What amazed me was the gentleness of the man, a contrast to what he had done on the field nearly half a century earlier. This was Typhoon Tyson, whose searing pace had clinched a rare Ashes win for England in Australia. The stereotype of the snarling fast bowler is just that.
Number four on my list would be Miller, Palin's hero. Ever since I was a young boy, I've gravitated towards the flawed geniuses, the Gauguins of this world. I admired Pele, but it was Garrincha's story that captivated me. Bobby Moore was great, but it was George Best - who never even played a World Cup - that appealed to the imagination.
Miller led the sort of life comic book heroes do. In an age when the term allrounder is so badly abused, it's hard for us to fathom a man good enough to bat in the top four and take the new ball. We've been blessed to watch Jacques Kallis, but it would be a stretch to say that he was ever one of the best two or three quick bowlers in South Africa.
When it came to living it up off the field, Miller was very much in the Garrincha-Best league. Part of his greatness stemmed from the fact that he achieved so much while treating cricket as nothing more than a game. Having seen the horrors of war, he wasn't about to resort to cliches about life and death.
Last but certainly not least, we have someone who surpassed even Miller when it came to allround excellence. During the 2007 World Cup, I met Lawrence Rowe twice. He was a fascinating interview subject, with an ego the size of Kingston camouflaging the sense of hurt he felt over the path his career had taken. But even as he talked up his own ability - "there was no shot I couldn't play" - the man they called Yagga admitted that there had been someone better.
That someone was Sir Garfield Sobers. If I could go back in time to watch just one innings, it would be his 254 for Rest of the World against Australia in 1971-72. Those that watched it at close quarters, like Sunil Gavaskar and Ian Chappell, run out of superlatives when asked to describe it.
As you travel around the Caribbean, you will hear many Sobers stories - of runs made with panache, of batsmen deceived by both pace and spin, and catches casually plucked out of the air. At Trent Bridge, you will hear tales about his love of the high life. An entire chapter in the biography of Jim Baxter, legendary Scottish footballer, is titled: Drunk and Sobers in Nottingham. There will never be another like him.

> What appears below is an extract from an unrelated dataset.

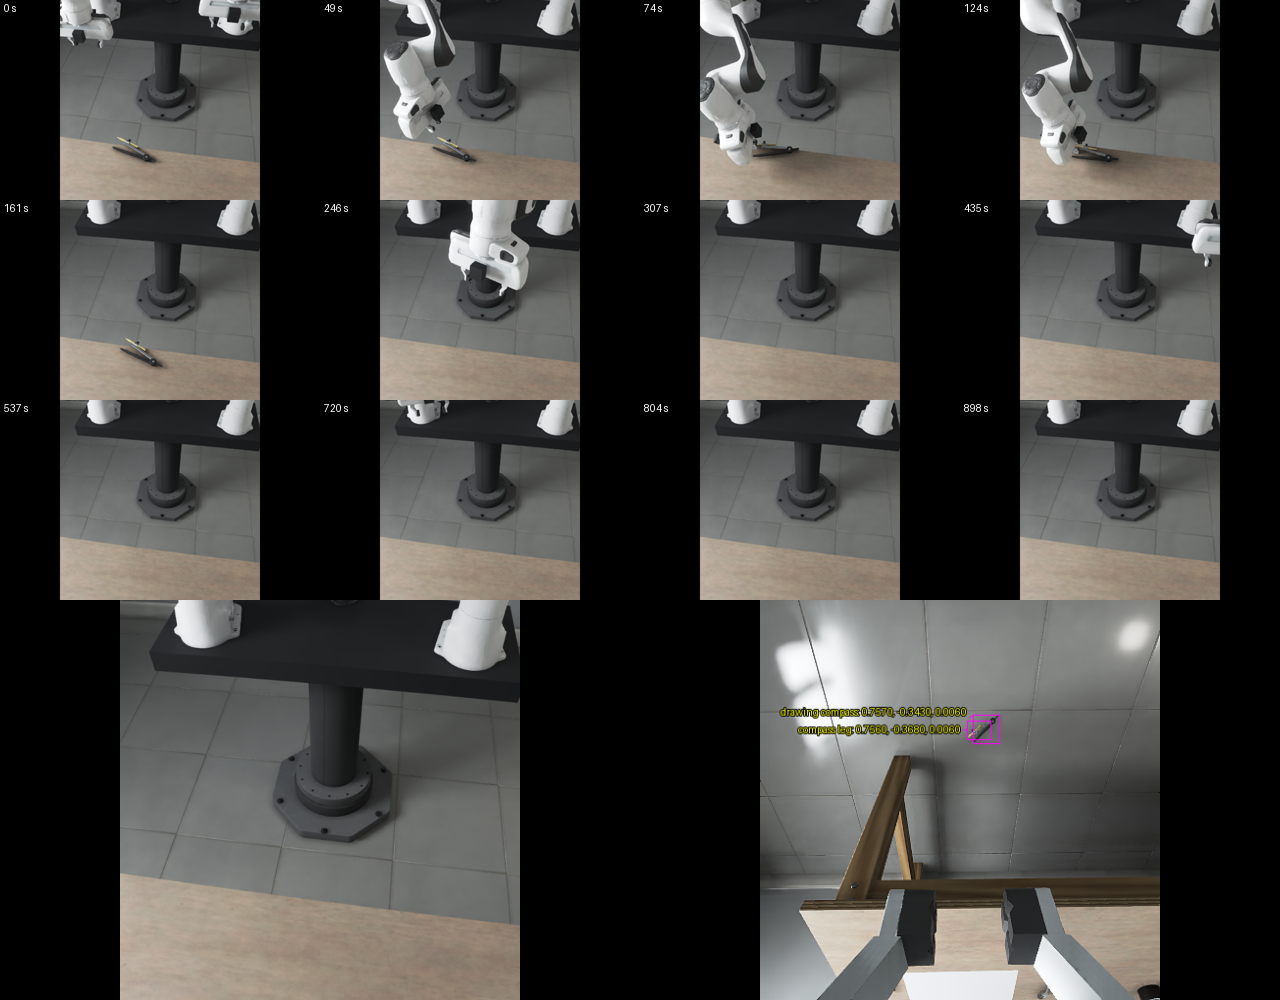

In his speech, Lawrence Booth, the editor of the Almanack, spoke of a letter from an 11-year-old who got his first Wisden for Christmas last year. "I wish I was 150 years old," it said, "so I could have collected all 150 editions." Hopefully, in a few years time, when his collection is big enough to fill a shelf, that young man will engage in his own Wisden-five exercise. If he's lucky, there might even be a time machine waiting.